Timing

The LED Wheel requires precise timing to achieve persistence of vision. This section outlines the timers used by the micro-controller.

Adapting to Speed Changes

The speed of the Mitsumi DC motor ( or any DC motor ) varies slightly from rotation to rotation. The following graph is a sample of RPM readings taken from the shaft encoder. The motor is powered with 5V from a regulated power supply.

Mitsumi running @ 5V ( regulator )

This sample indicates a slight drift of 1 RPM. This is acceptable for most applications, but for the LED Wheel ignoring these changes would create jitter in the output. To deal with these small variations in speed we must have fine control over the blinking speed.

Blinking Speed

To blink a message it is convenient to visualize the LED Wheel in terms of lines. A line represents one on / off blink of the 16 LEDs. The following picture displays a simple view of one circle with 5 lines.

green wheel

Next we need to know the current speed of the wheel provided by the shaft encoder. This speed can be represented in different ways: rotations per minute, rotations per second. But for a micro-controller it is useful to represent the speed as ticks per revolution.

For every LED on / LED off period of this image, we need to calculate the time in ticks it will take to display. This is calculated using the following formula.

(TICKS_PER_REVOLUTION) / (DESIRED_NUMBER_OF_LINES) = (TICKS_PER_LINE)

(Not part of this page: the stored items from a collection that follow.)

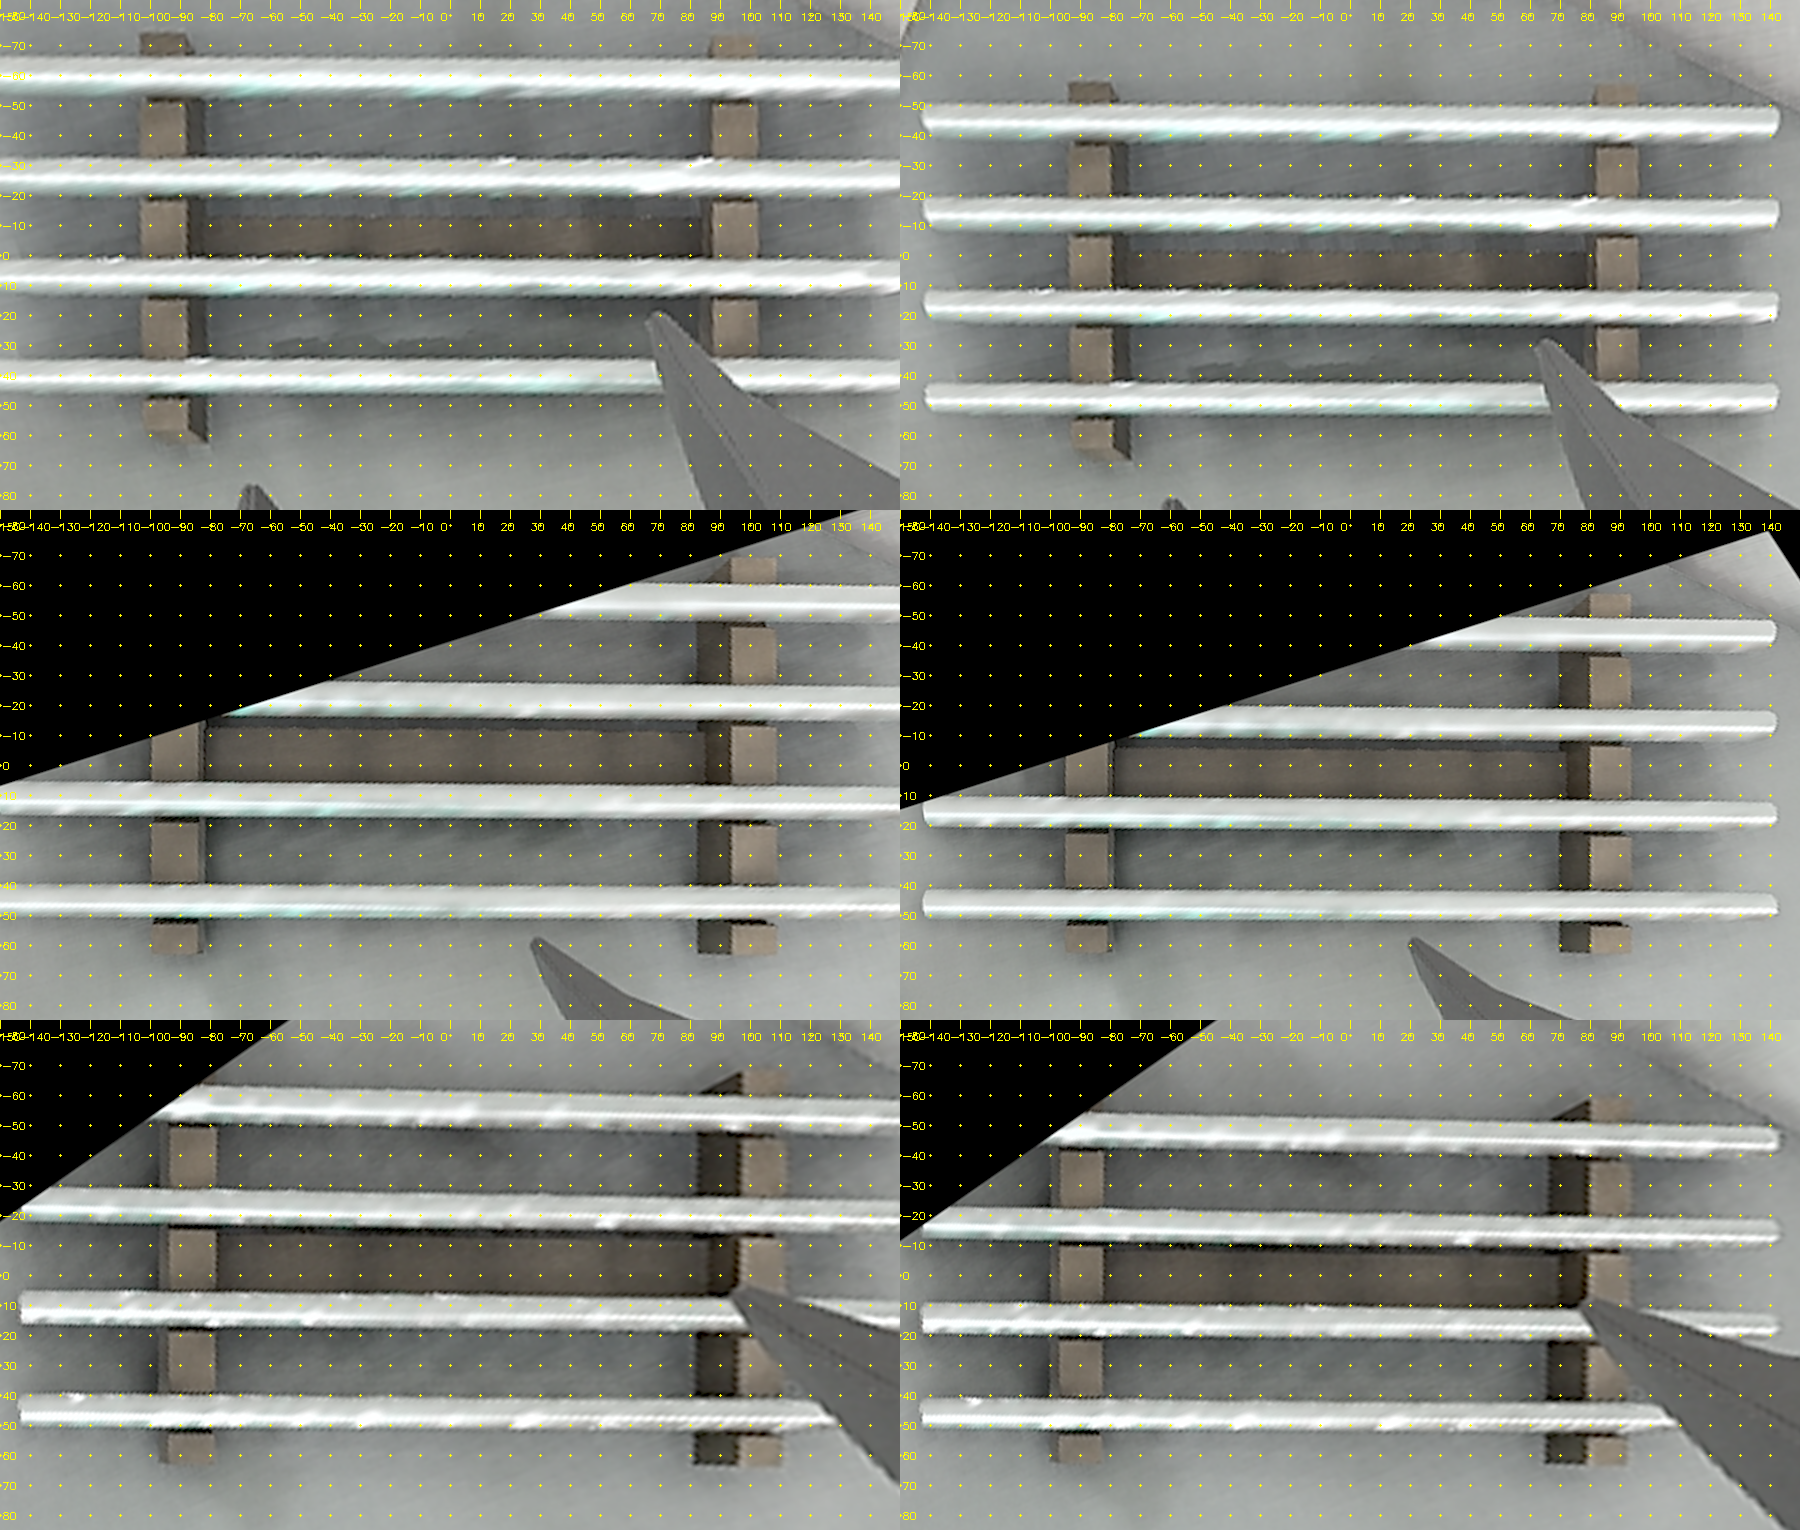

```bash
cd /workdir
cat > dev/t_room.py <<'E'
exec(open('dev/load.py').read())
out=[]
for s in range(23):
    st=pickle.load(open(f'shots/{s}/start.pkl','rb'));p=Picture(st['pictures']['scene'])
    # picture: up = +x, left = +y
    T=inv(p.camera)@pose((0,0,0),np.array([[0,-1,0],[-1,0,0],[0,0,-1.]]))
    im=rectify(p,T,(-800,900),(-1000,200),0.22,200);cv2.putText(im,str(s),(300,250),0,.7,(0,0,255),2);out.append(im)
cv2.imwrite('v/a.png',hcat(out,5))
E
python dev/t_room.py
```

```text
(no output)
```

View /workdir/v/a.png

For example, say our TICKS_PER_REVOLUTION = 1000 and DESIRED_NUMBER_OF_LINES = 10, then our TICKS_PER_LINE would be 100.

Once we calculate the number of ticks we want for each line we must setup a timer.

Blink Phase Timer

To setup a timer in on an Atmel micro-controller we must first choose an initial frequency. The higher the frequency more exact control of time we can achieve.

TCCR1B |= _BV(WGM12) | _BV(CS11);

The previous command sets up timer 1 to run at (Fosc / 8) or 1Mhz. This also puts the timer in "clear timer on compare match" mode. This mode will clear the timer every time an output compare has occurred.

OCR1A = 1000;

The output compare value of 1000 is initially seeded to the output compare register. Every 1000 ticks @ 1Mhz this timer will fire a compare match.

TIMSK1 |= _BV(OCIE1A);

Finally the compare match interrupt vector is enabled, starting the timer.

With the timer setup we now control the exact length of each blink phase. An initial value of OCR1A = 1000; will fire every 1000 ticks @ 1MHz or once every 1 millisecond. To change the length of the blink phase we need to change the value stored in OCR1A. Example OCR1A = 978; meaning once every 0.978ms.

Synchronizing with the Shaft Encoder

To adjust the the blink phase we used the shaft encoder. The shaft encoder uses an input capture, that fires when the arm reaches the top of a rotation. To illustrate this, we place a start marker at the top of our example wheel.

start_marker

Upon reaching the start marker the shaft encoder adjusts the blink phase timer with a new value for TICKS_PER_LINE. This TICKS_PER_LINE is based upon the previous rotations speed, which gives a good indication of the next rotations speed. By constantly updating the TICKS_PER_LINE every rotation the LED Wheel can display a constant image, that remains completely stationary.

Configuration Delay

A problem arises when both the blink phase timer, and shaft encoder timer are used together to synchronize the wheel. Since we know the RPM of the wheel drifts slightly there is a possibility of missing the start signal from the shaft encoder.

This error accumulates and creates a jitter from left to right in an otherwise stationary image.

late configuration

This was solved by allocating a section of the rotation dedicated to waiting for the signal from the shaft encoder.

configuration delay

During the configuration delay the blink timer is completely turned off. Giving the shaft encoder enough breathing room to fire its start marker at the top of the rotation.